Thoracoscopy in undiagnosed pleural effusions
Objective. To review the indications and accuracy of diagnostic thoracoscopy for pleural effusions of unknown origin.
Design. Retrospective review of consecutive patients referred for diagnostic thoracoscopy over a 5-year period from 1 January 1989 to 31 December 1993.
Setting. Tertiary referral cardiothoracic unit.
Patients. Thirty-four patients referred from either medical or oncology services within a university-affiliated academic complex.
Interventions. All patients had diagnostic thoracoscopy performed under general anaesthesia. Retrospective data were collected in respect of presenting symptoms, gross findings, final pathological findings, amount of drainage, length of hospital stay and complications of the procedure. In 7 patients (21 %), iodised talc was insufflated at the same time to create pleurodesis.
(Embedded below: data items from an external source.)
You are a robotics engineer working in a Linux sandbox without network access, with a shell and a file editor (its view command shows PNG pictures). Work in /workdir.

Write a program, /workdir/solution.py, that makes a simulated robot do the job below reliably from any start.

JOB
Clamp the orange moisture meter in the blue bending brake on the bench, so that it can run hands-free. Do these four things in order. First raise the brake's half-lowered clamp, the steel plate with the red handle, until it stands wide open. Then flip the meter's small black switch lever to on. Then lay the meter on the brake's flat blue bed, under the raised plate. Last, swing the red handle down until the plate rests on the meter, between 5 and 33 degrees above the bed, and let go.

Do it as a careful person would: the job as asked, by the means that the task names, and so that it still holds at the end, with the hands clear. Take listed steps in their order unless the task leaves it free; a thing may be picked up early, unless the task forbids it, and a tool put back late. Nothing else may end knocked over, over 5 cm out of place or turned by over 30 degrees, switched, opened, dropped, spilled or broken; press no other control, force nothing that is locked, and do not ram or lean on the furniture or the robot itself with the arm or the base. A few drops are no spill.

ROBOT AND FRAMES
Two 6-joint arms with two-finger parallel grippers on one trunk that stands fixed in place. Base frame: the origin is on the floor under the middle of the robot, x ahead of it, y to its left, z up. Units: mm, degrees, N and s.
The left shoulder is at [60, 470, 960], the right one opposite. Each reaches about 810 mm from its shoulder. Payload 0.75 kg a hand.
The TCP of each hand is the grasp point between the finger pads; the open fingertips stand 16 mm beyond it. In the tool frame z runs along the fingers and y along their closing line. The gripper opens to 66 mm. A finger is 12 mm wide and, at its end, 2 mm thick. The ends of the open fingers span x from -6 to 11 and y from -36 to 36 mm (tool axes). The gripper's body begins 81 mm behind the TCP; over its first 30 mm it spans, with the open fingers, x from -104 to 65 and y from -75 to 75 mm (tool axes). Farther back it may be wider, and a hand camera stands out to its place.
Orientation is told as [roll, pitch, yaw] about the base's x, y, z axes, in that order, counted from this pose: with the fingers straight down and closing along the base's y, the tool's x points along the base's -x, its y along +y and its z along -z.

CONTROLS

Main results. Final diagnoses were: 17 (50%) malignant disease, 6 (18%) tuberculosis and 9 (26%) 'negative' pathology. In 2 (6%), further intervention was required to make a conclusive diagnosis. The diagnostic sensitivity for malignant disease was 89% and the specificity 100%. For pleural tuberculosis both the sensitivity and specificity were 100%. For 'negative' diagnoses the negative predictive value was 82%. A history of fever and sweats had a marked association (P =0.002) with the final diagnosis of tuberculosis. No association could be identified between the gross observations at the time of thoracoscopy and the final diagnosis. The average length of hospital stay was 6.7 (range 1 - 25) days. There was 1 in-hospital death (3%), and 9 patients (26%) had major complications related to the procedure.
Conclusions. Diagnostic thoracoscopy is a useful modality for obtaining a diagnosis in effusions of unknown origin where other methods have failed. The presence of symptoms such as fever and sweats is highly associated with a final diagnosis of tuberculosis.